Dean saw the exact moment when Sam remembered, something cracked and splintered in his expression.
Aw crap.
"Dean I'm—"
"—Not as good at research as I am, yeah I know. 'Cause I'm just that awesome." He cut in before Sam started trying to apologise for that. If Sam wanted to feel guilty for something, he could save the hand wringing for how he hadn't looked for him when he landed in purgatory. Sam hadn't had a soul in Elwood, but he sure had after Roman Enterprises.
His brother gave him a tired, watery look and the corners of his mouth curled downwards.
"Yeah, you are…" His face did that earnest kicked puppy thing, which still, even after all these years, made him look like a little kid.
Sam picked up the book and started reading.
"Of course, you realise, Dean, that saying something is a fairy is a bit like saying something is terrestrial… it just narrows things down to the plane of existence it originated in…"

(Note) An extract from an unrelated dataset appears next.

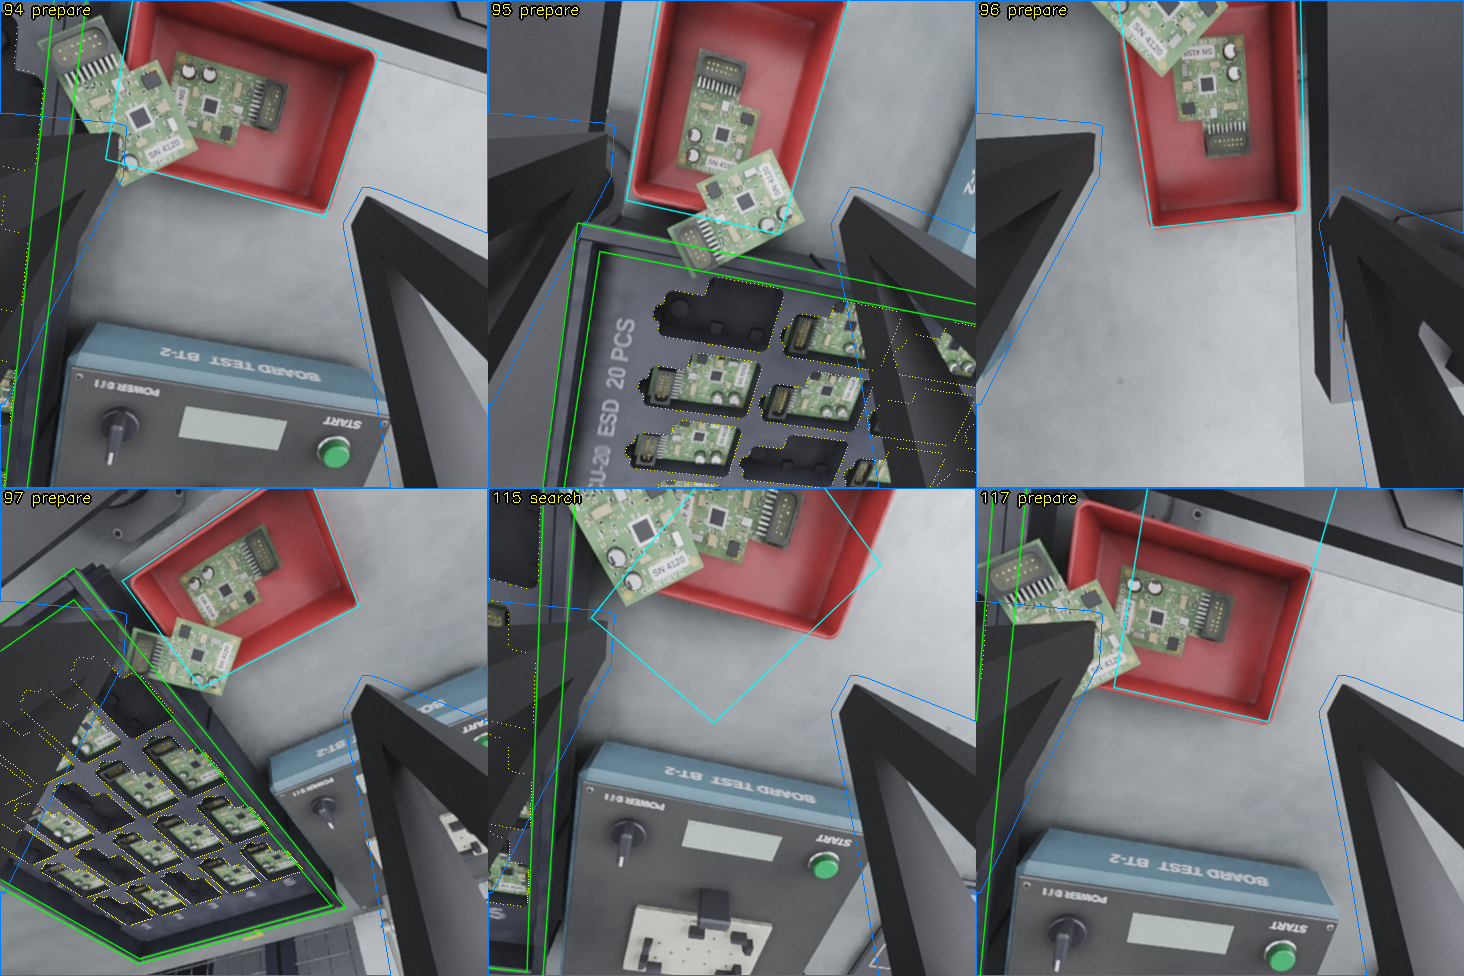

"You're forgetting something Sam. A lot of the things that little bastard pulled off my car, to make your freaking symbol, were iron."
"Yeah, exactly, fairies are supposed to be like ghosts and demons—."
"Not all of 'em, turns out there's one kind of fairy that isn't… Gremlins, those suckers aren't affected by cold iron, nor silver either."
"A gremlin? Seriously?"
"Seriously. Stripe!
Apparently the little assholes were a giant pain in the ass during the war. Had a hardon for planes… on both sides." Dean frowned, something sort of niggled at the back of his mind, like there was something he ought to have worked out, but he couldn't quite grasp it.
"So, how do we get rid of a Gremlin, Dean?"
He tipped his brother a shrug, "From what I read, Steven Spielberg was full of crap. Feeding 'em after midnight and getting 'em wet, does diddly.
As for killing 'em. No idea, Sam. I did the hard bit, worked out the monster of the week, figuring out the rest is why I keep you round. You and Kevin hit the books, I'm gonna finish up with the impala, then head into town. Pick up a crate of cream, and a microwave. I mean, if it worked on nudist Tinkerbell…"
"Nudist?" Kevin's voice came from behind them.
Dean grinned at the boy, "Fairies Kev', turns out clothing is an optional extra for some of 'em. Unfortunately, what we have here is a gremlin.
Not a tiny naked glowing chick with perky nipples."
Kevin gaped at him.
Sam huffed. "Dean found the symbol, figured out what our prankster is. It's a fairy, a gremlin to be exact. Because they aren't bothered by cold iron. And why do you always have to mention the nipples, Dean?"
He shrugged and winked at Kevin. "Guess they just kinda… stuck out." With that he turned on his heel and left the brain trust to their research.